Their Stories: Black Women in Graduate School

1/05/2015


I hope you stumbled upon this blog post looking for reason to enter graduate school or maybe you just wanted the uncut truth about what is like to be black and in a graduate program. I wish I could say I had all the answers but sometimes you just have to go with your gut and ride it out until the end. I do hope this blog post sheds some light on other women's experience and therefore, helps guide you in the right direction.



I decided to interview a few women I know and ask them what was the most difficult and rewarding parts of attending grad school. I also asked them to give my readers some advice on attending graduate and what they should consider.


Although, I don't outline my experiences in this blog post, I will continue to outline many issues I have faced in graduate school through out my blog so, please, feel free check the related links below the post.
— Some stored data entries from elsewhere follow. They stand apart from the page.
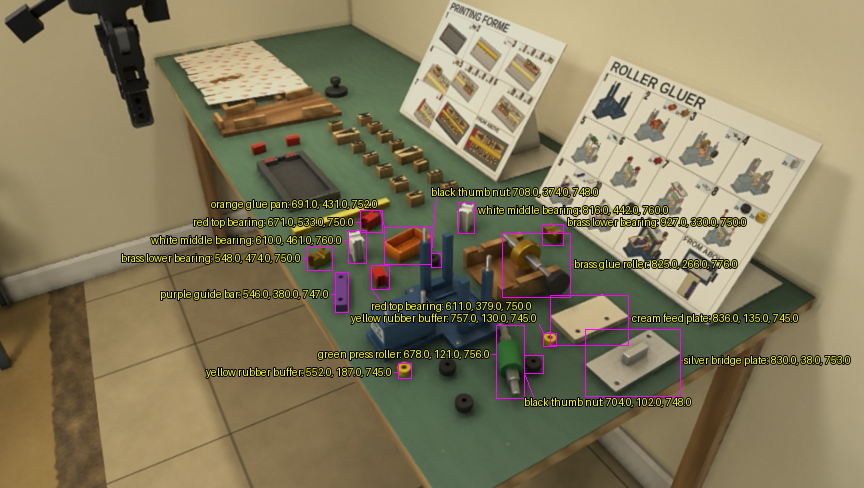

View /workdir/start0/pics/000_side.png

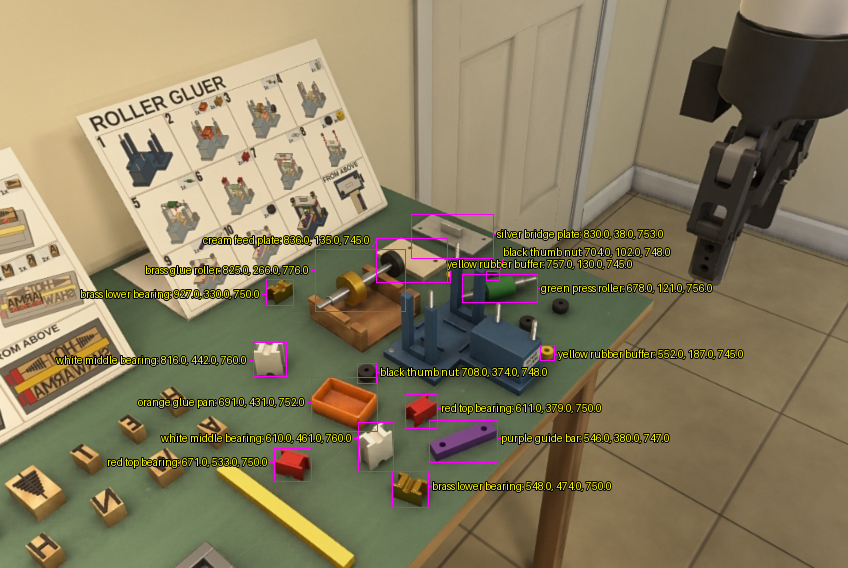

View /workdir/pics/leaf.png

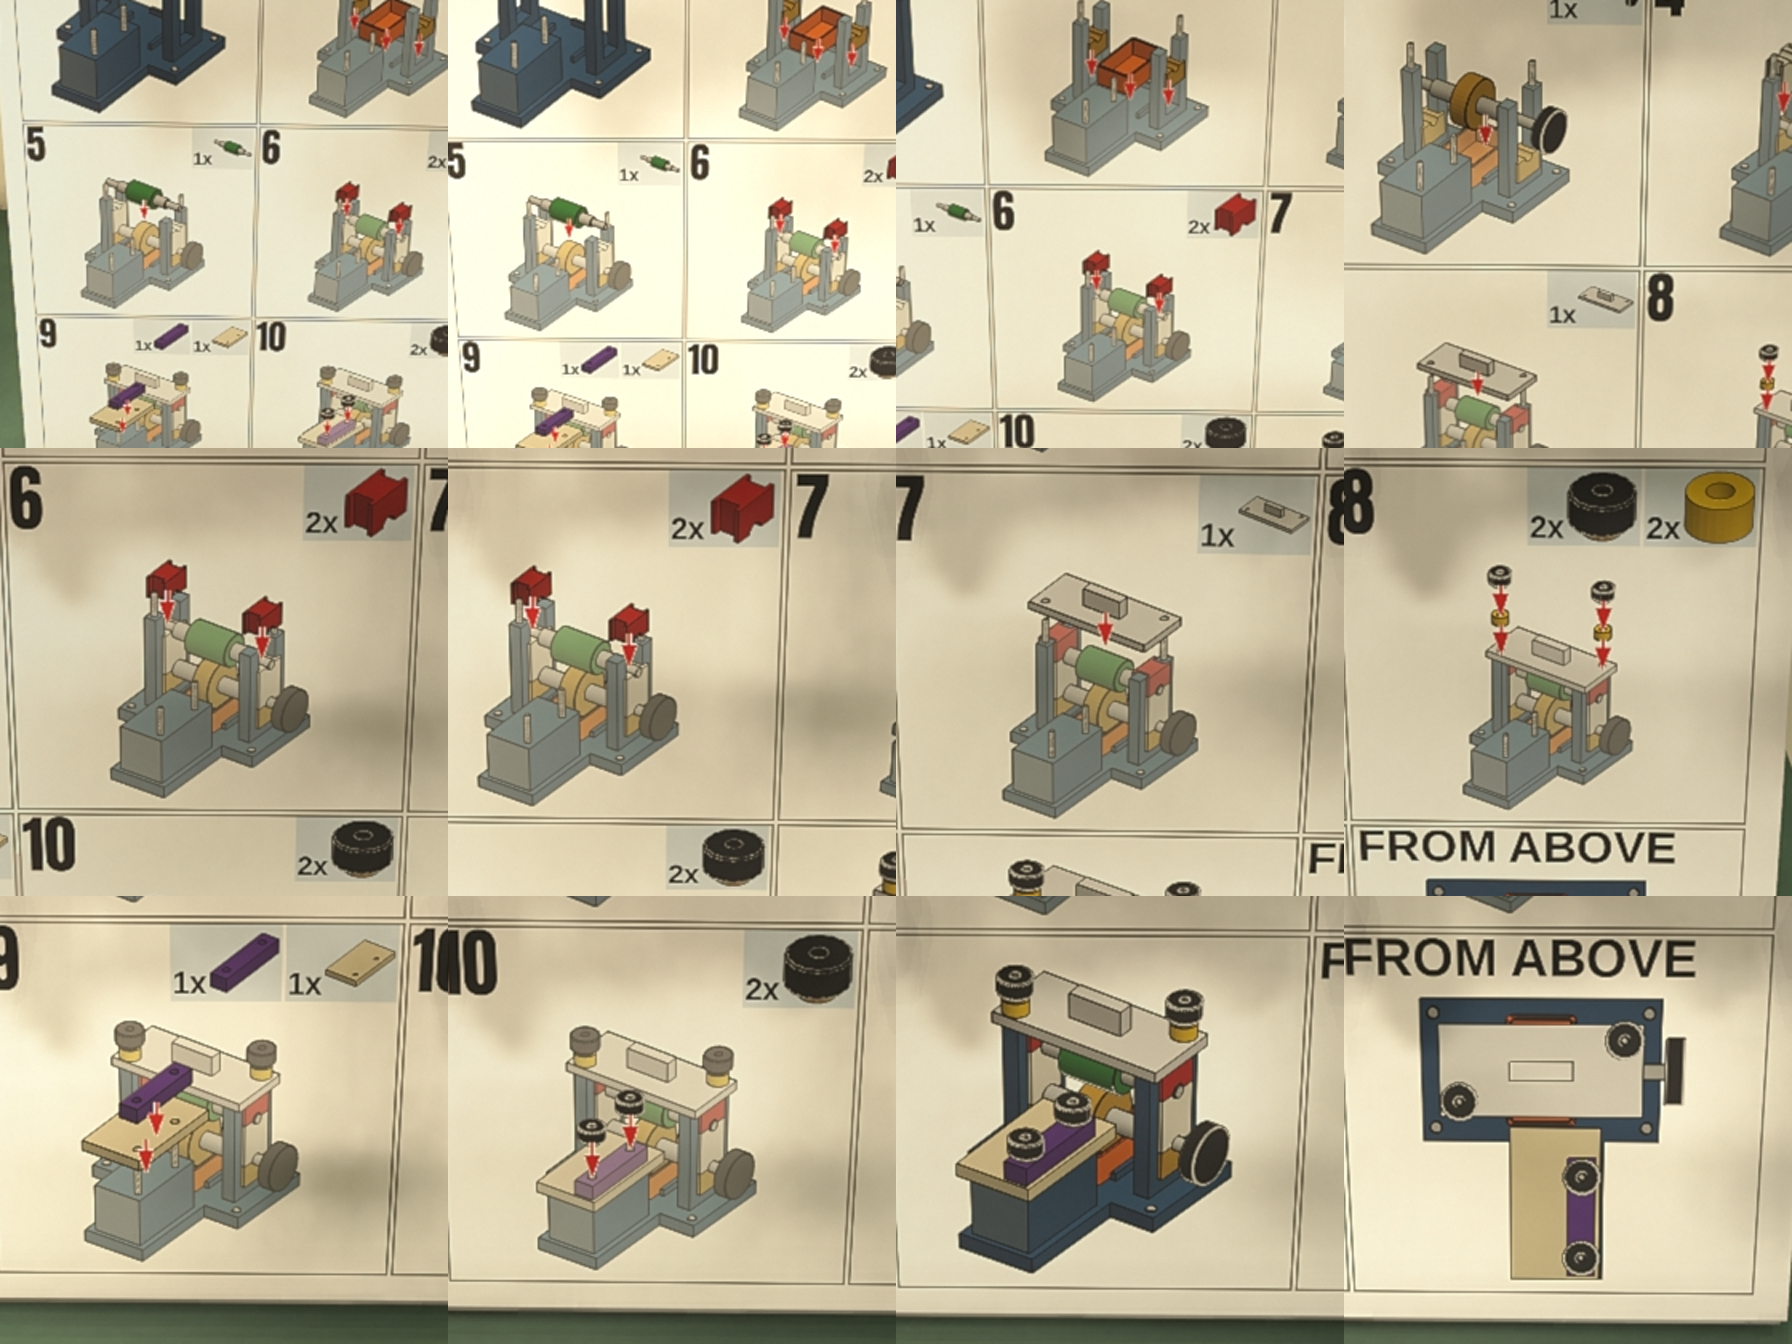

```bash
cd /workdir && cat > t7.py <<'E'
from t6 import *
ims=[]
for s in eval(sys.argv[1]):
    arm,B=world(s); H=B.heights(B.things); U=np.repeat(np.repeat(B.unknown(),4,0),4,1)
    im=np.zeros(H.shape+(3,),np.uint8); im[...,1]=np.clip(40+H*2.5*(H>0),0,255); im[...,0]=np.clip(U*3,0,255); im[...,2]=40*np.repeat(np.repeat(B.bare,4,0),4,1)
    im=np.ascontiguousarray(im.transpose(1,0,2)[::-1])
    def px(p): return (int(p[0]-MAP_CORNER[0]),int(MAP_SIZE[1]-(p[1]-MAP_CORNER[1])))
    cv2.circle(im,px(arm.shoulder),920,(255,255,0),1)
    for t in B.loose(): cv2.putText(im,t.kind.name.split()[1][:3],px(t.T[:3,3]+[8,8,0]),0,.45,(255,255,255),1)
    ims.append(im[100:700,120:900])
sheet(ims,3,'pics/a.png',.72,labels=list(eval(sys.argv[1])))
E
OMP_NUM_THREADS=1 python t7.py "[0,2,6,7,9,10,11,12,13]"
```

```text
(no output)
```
I started my blog to discuss the complexities of being a single black women in today's society but I don't want limit this blog to my experience. There are so many types of situations that black women find themselves and each of these women have had to overcome their own challenges to reap the rewards of their much desired success. I hope their stories inspire you to go graduate school, consider the lifestyle changes you must make, but also understand the rewards of your effort.

Best of luck,


Black Women in Graduate School and Their Stories:


LaTweika,

Kaplan University, Masters of Public Health in Epidemiology

I decided to go to grad school because after spending a year in the work force and not being able to find a job even after interning for the Orange County Sheriff Department for Forensics, I realized that I would rather take the chance to improve my education and and become a more qualified candidate in the job market and continue to pursue something I love than continue working jobs that were taking me away from my degree or just providing me comfort, because there is no growth in comfort.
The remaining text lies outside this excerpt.